Sponsored Links

Wednesday, October 28, 2009

Save Money or Pay Off Loans?

By Melinda Torbay

Should You Sacrifice Savings to Pay Debt Off?

Most people would love to live without any debt. We dream about the day we can burn or mortgages, drive a loan free car, and not owe a cent to credit card companies. Since that seems to be a distant goal, some of us dream about winning the lottery, or chucking everything to live in a shack in the mountains.

I really think that those end of the world books became popular as an escape. Even if something awful happens, like a zombie invasion, it would still wipe out all of our creditors too.
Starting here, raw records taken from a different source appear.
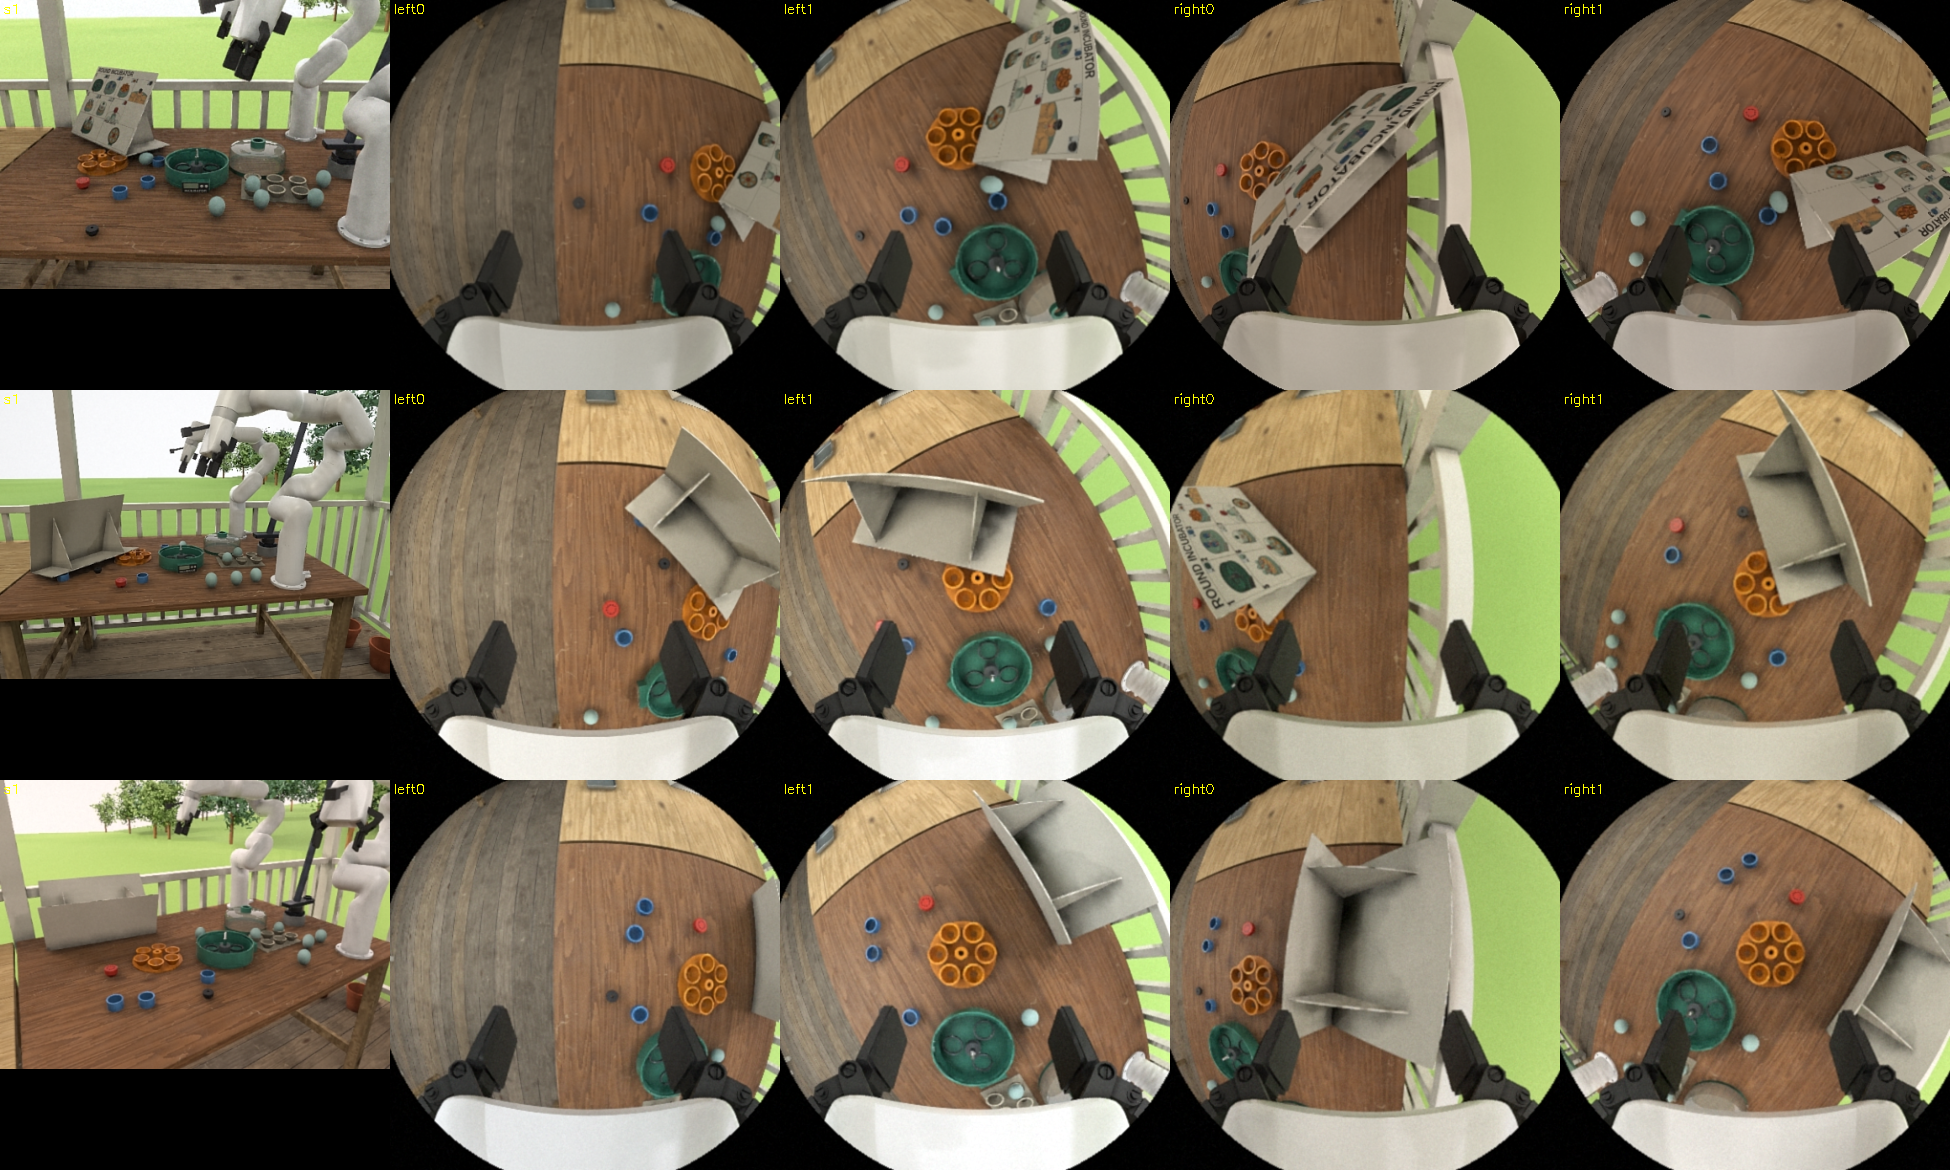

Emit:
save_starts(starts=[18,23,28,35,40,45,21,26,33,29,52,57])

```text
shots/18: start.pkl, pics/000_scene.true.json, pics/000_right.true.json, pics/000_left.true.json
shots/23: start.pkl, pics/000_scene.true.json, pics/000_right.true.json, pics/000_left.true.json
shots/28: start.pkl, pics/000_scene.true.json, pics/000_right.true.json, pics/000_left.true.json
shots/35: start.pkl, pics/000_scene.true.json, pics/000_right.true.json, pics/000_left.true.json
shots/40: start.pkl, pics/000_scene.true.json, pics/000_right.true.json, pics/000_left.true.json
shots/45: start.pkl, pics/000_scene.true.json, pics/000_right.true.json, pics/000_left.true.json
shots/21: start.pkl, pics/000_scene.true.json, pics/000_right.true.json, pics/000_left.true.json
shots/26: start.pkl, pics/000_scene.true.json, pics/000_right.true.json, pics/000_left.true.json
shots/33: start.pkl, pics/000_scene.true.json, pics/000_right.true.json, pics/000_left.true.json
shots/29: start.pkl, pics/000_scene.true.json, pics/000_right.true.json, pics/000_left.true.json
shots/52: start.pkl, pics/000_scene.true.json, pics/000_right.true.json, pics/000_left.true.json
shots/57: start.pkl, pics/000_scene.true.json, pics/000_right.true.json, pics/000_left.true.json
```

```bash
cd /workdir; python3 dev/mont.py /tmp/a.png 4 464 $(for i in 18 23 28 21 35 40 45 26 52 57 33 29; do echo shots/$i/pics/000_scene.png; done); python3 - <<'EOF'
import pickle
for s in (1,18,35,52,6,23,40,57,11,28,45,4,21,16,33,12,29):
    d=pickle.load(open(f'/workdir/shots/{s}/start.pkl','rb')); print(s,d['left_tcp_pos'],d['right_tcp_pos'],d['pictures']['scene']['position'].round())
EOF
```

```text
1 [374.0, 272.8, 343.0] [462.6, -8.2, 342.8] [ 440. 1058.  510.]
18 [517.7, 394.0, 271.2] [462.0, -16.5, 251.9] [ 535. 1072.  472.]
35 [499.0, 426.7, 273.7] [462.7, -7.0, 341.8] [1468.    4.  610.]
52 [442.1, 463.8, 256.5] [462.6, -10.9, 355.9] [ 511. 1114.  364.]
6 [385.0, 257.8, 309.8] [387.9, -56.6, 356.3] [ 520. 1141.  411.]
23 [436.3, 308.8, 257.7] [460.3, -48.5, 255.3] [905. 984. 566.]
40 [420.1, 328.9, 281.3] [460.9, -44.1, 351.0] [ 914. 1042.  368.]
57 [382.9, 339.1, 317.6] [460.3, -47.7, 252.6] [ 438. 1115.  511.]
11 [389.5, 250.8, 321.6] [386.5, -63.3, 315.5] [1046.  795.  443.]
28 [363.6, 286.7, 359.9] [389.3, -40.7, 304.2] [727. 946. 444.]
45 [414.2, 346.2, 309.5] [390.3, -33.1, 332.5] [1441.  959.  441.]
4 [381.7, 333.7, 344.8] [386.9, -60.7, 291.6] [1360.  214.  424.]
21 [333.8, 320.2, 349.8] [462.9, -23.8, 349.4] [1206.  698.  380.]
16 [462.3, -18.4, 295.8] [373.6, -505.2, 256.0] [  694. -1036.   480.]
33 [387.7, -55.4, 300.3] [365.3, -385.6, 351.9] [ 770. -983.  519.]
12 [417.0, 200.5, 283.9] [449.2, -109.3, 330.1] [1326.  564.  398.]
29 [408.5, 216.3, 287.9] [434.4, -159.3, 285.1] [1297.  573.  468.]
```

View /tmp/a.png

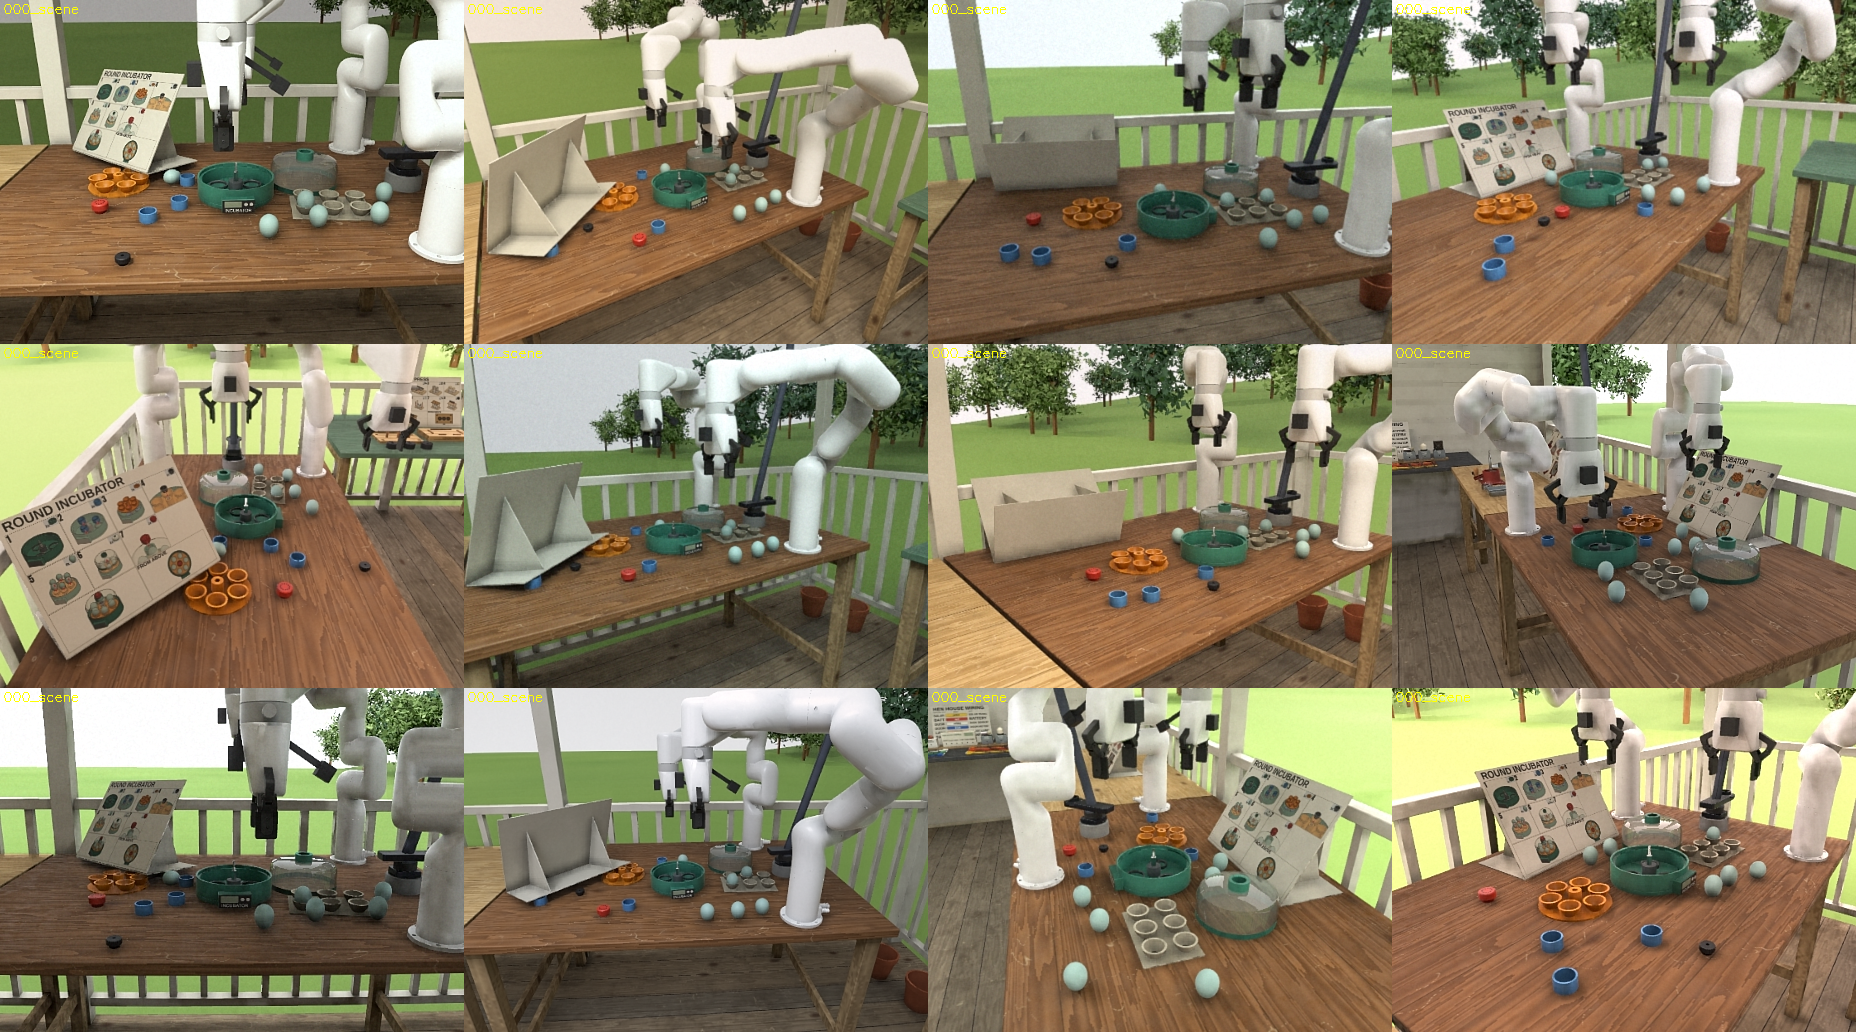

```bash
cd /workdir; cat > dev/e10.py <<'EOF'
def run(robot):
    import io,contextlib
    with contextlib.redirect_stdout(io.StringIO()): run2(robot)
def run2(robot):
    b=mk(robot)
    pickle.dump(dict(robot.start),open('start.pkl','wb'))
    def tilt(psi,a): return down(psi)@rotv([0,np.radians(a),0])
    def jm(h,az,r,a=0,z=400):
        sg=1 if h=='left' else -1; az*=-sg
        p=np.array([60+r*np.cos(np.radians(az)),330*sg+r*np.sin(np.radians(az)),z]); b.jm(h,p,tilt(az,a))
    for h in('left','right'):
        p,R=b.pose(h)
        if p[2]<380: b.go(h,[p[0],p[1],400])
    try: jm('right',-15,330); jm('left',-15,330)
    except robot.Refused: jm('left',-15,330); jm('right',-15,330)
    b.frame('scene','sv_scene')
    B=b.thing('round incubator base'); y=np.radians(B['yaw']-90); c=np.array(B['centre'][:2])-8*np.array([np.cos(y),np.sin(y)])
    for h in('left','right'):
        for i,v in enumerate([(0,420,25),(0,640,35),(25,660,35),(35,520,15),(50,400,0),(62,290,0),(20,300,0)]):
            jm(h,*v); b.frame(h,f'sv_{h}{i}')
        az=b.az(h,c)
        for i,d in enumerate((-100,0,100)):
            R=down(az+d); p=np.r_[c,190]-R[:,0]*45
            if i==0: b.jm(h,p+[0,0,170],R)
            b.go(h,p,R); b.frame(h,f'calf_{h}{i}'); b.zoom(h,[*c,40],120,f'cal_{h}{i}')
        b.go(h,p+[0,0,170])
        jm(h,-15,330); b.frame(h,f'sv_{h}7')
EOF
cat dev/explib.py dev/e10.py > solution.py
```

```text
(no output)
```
But you really have to look at your debt. Some people should worry about stashing cash instead of reducing their mortgage or car loans. I cannot give everybody a right answer, but only say that it depends upon your situation.

Juggling Debt

Instead of paying it off today, is there a way to pay less interest for it? You may be able to find a lower interest rate on your loans. Credit cards could be moved to a friendlier company, and homes or cars could be refinanced. You may be shocked at how much lower your bills will be if you can reduce your interest rates.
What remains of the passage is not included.